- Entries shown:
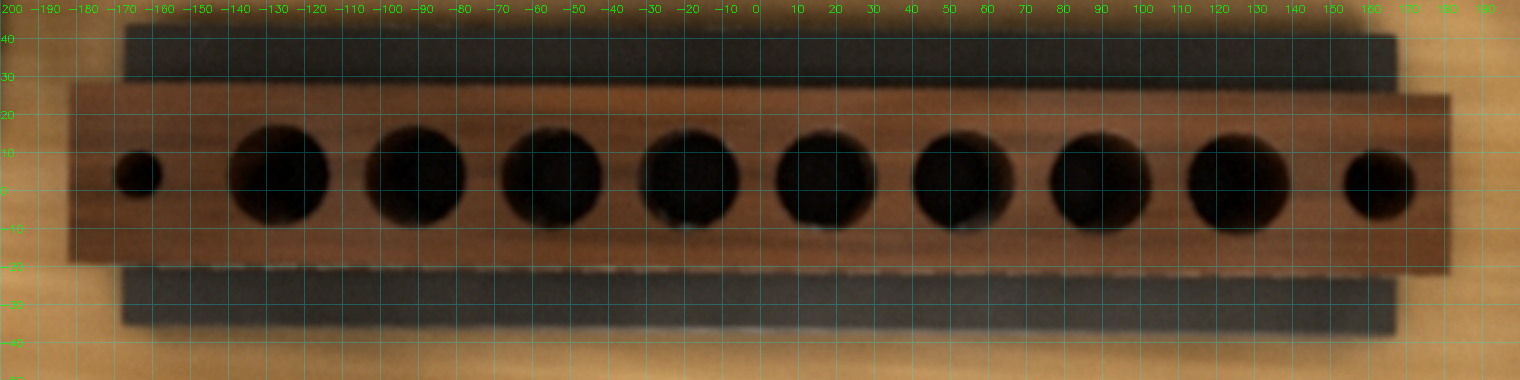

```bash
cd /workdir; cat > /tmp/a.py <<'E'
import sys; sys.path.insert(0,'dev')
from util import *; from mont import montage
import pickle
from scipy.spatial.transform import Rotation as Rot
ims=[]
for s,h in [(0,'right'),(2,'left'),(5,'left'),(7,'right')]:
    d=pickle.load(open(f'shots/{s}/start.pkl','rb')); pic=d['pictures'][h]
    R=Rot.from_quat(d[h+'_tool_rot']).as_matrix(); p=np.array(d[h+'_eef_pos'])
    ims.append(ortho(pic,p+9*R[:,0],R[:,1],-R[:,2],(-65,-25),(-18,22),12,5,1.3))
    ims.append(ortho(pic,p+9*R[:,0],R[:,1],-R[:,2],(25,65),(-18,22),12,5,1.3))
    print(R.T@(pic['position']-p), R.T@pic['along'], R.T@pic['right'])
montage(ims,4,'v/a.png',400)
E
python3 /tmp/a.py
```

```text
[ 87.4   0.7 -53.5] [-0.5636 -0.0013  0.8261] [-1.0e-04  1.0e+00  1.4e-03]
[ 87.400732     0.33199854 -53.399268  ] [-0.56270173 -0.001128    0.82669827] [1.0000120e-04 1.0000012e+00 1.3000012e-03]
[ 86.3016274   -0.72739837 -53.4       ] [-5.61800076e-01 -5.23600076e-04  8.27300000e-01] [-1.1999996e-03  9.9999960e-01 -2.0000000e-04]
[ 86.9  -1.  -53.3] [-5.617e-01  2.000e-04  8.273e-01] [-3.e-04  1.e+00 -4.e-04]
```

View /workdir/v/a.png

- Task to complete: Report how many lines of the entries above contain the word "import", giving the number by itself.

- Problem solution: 4